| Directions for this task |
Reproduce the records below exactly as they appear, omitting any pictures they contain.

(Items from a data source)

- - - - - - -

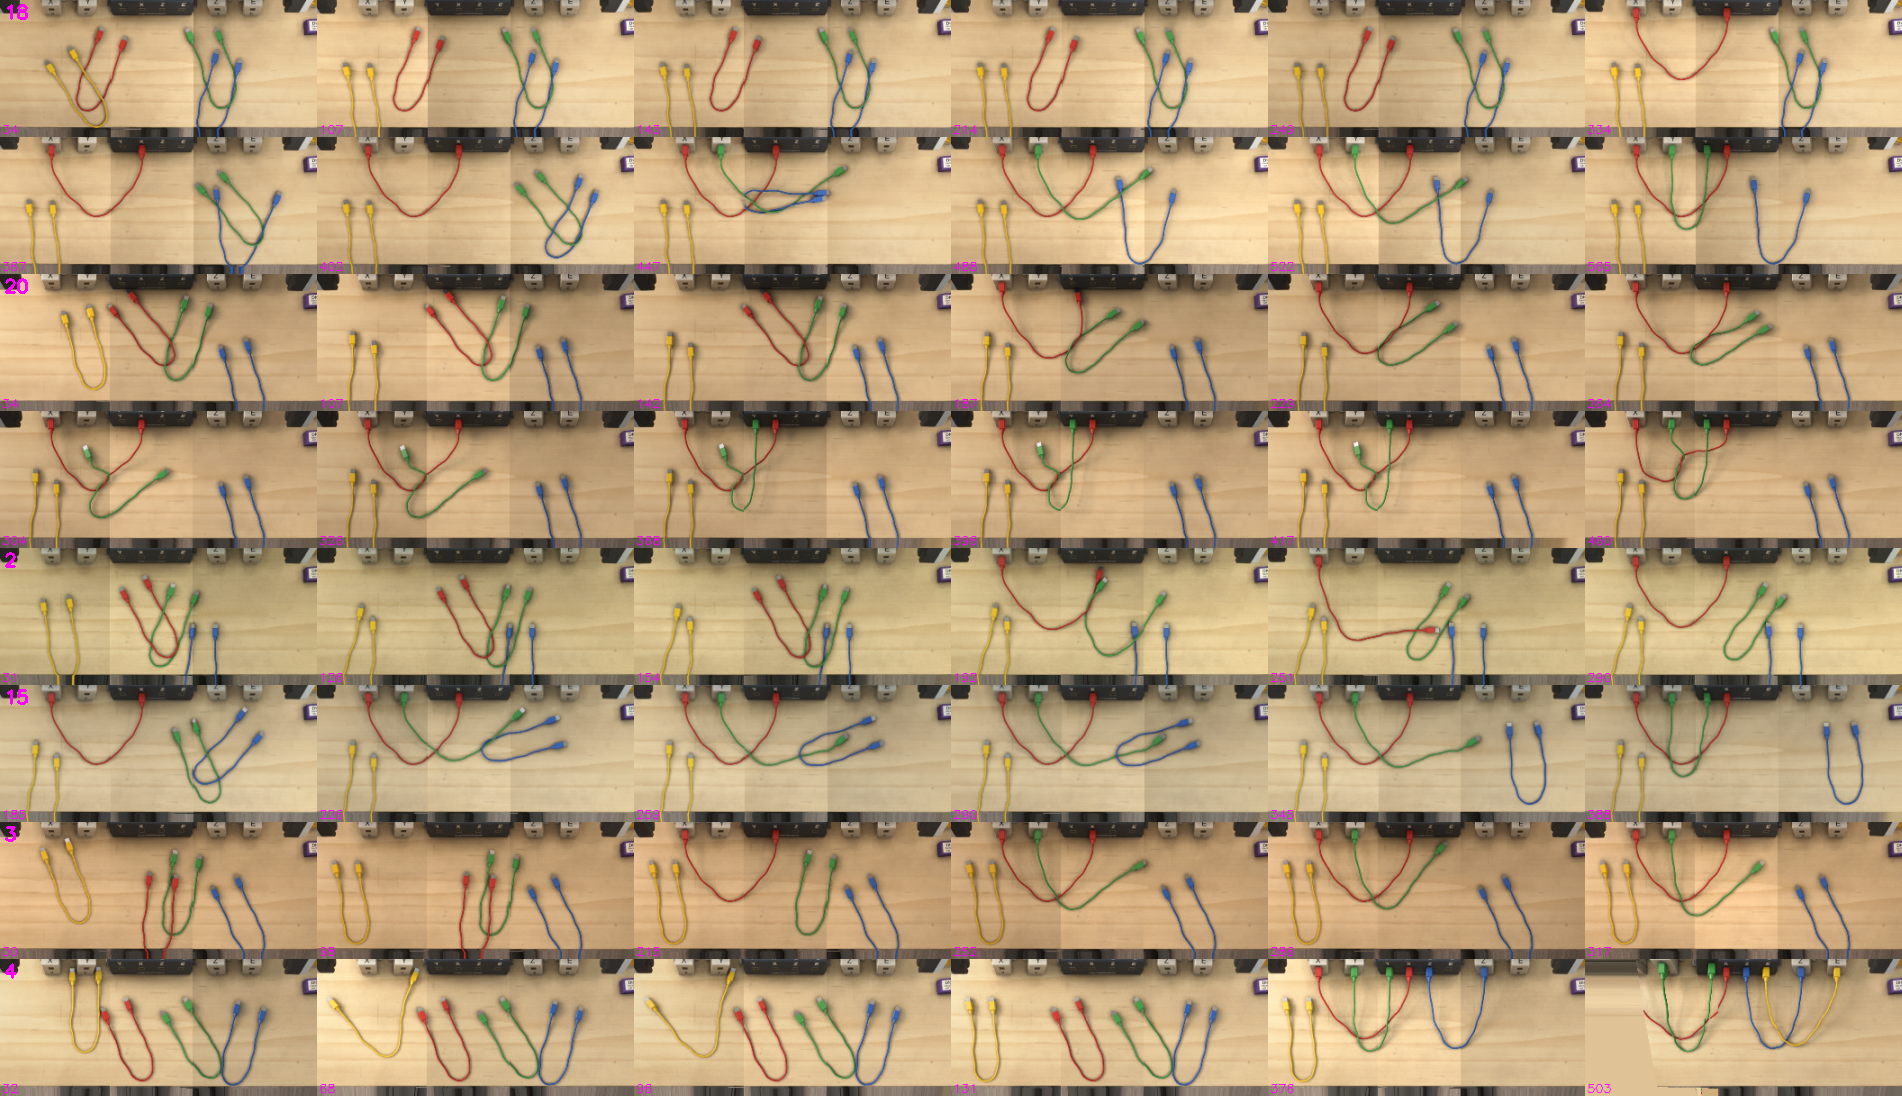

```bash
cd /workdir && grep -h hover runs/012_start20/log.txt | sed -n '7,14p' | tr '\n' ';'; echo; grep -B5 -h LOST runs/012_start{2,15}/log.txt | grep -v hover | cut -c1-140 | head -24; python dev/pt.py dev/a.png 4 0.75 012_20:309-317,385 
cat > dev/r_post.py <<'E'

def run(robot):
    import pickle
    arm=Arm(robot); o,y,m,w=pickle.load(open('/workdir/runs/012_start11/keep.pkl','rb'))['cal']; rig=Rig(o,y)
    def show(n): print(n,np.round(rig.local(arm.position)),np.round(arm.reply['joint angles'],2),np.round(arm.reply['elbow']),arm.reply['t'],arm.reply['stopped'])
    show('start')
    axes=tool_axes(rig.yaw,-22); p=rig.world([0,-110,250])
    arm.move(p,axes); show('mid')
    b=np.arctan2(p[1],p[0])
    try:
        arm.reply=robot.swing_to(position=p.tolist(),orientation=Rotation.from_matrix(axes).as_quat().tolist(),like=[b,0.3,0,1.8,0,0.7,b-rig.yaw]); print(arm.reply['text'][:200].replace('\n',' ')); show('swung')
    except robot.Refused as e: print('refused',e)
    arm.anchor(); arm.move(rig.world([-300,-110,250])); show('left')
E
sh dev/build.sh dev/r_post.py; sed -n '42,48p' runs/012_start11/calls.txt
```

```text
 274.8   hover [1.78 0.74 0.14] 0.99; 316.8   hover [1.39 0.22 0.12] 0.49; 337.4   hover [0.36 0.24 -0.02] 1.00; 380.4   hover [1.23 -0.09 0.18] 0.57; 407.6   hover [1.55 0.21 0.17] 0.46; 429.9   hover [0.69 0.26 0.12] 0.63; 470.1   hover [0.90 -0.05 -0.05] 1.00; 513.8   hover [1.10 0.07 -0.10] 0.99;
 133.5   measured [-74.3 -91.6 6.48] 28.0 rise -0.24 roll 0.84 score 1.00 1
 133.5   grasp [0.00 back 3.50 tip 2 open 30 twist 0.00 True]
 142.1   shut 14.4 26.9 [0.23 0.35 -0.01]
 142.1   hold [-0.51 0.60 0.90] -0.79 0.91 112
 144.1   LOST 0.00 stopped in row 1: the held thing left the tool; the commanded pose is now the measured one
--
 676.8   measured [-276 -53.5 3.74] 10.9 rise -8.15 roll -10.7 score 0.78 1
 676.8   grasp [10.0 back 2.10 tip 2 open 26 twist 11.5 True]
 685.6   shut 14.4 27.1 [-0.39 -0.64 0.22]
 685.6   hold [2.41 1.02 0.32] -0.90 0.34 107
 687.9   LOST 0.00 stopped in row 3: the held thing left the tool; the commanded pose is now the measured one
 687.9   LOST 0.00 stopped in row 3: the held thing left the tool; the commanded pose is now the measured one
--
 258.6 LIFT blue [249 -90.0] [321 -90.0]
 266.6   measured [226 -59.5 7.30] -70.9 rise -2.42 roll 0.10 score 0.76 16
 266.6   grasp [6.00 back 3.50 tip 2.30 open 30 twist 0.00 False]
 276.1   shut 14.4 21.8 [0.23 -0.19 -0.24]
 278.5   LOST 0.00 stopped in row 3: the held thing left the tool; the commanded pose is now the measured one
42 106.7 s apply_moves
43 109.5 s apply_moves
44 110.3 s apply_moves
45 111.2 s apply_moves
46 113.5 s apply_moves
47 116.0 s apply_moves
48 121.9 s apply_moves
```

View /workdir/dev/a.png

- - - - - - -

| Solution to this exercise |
```bash
cd /workdir && grep -h hover runs/012_start20/log.txt | sed -n '7,14p' | tr '\n' ';'; echo; grep -B5 -h LOST runs/012_start{2,15}/log.txt | grep -v hover | cut -c1-140 | head -24; python dev/pt.py dev/a.png 4 0.75 012_20:309-317,385 
cat > dev/r_post.py <<'E'

def run(robot):
    import pickle
    arm=Arm(robot); o,y,m,w=pickle.load(open('/workdir/runs/012_start11/keep.pkl','rb'))['cal']; rig=Rig(o,y)
    def show(n): print(n,np.round(rig.local(arm.position)),np.round(arm.reply['joint angles'],2),np.round(arm.reply['elbow']),arm.reply['t'],arm.reply['stopped'])
    show('start')
    axes=tool_axes(rig.yaw,-22); p=rig.world([0,-110,250])
    arm.move(p,axes); show('mid')
    b=np.arctan2(p[1],p[0])
    try:
        arm.reply=robot.swing_to(position=p.tolist(),orientation=Rotation.from_matrix(axes).as_quat().tolist(),like=[b,0.3,0,1.8,0,0.7,b-rig.yaw]); print(arm.reply['text'][:200].replace('\n',' ')); show('swung')
    except robot.Refused as e: print('refused',e)
    arm.anchor(); arm.move(rig.world([-300,-110,250])); show('left')
E
sh dev/build.sh dev/r_post.py; sed -n '42,48p' runs/012_start11/calls.txt
```

```text
 274.8   hover [1.78 0.74 0.14] 0.99; 316.8   hover [1.39 0.22 0.12] 0.49; 337.4   hover [0.36 0.24 -0.02] 1.00; 380.4   hover [1.23 -0.09 0.18] 0.57; 407.6   hover [1.55 0.21 0.17] 0.46; 429.9   hover [0.69 0.26 0.12] 0.63; 470.1   hover [0.90 -0.05 -0.05] 1.00; 513.8   hover [1.10 0.07 -0.10] 0.99;
 133.5   measured [-74.3 -91.6 6.48] 28.0 rise -0.24 roll 0.84 score 1.00 1
 133.5   grasp [0.00 back 3.50 tip 2 open 30 twist 0.00 True]
 142.1   shut 14.4 26.9 [0.23 0.35 -0.01]
 142.1   hold [-0.51 0.60 0.90] -0.79 0.91 112
 144.1   LOST 0.00 stopped in row 1: the held thing left the tool; the commanded pose is now the measured one
--
 676.8   measured [-276 -53.5 3.74] 10.9 rise -8.15 roll -10.7 score 0.78 1
 676.8   grasp [10.0 back 2.10 tip 2 open 26 twist 11.5 True]
 685.6   shut 14.4 27.1 [-0.39 -0.64 0.22]
 685.6   hold [2.41 1.02 0.32] -0.90 0.34 107
 687.9   LOST 0.00 stopped in row 3: the held thing left the tool; the commanded pose is now the measured one
 687.9   LOST 0.00 stopped in row 3: the held thing left the tool; the commanded pose is now the measured one
--
 258.6 LIFT blue [249 -90.0] [321 -90.0]
 266.6   measured [226 -59.5 7.30] -70.9 rise -2.42 roll 0.10 score 0.76 16
 266.6   grasp [6.00 back 3.50 tip 2.30 open 30 twist 0.00 False]
 276.1   shut 14.4 21.8 [0.23 -0.19 -0.24]
 278.5   LOST 0.00 stopped in row 3: the held thing left the tool; the commanded pose is now the measured one
42 106.7 s apply_moves
43 109.5 s apply_moves
44 110.3 s apply_moves
45 111.2 s apply_moves
46 113.5 s apply_moves
47 116.0 s apply_moves
48 121.9 s apply_moves
```

View /workdir/dev/a.png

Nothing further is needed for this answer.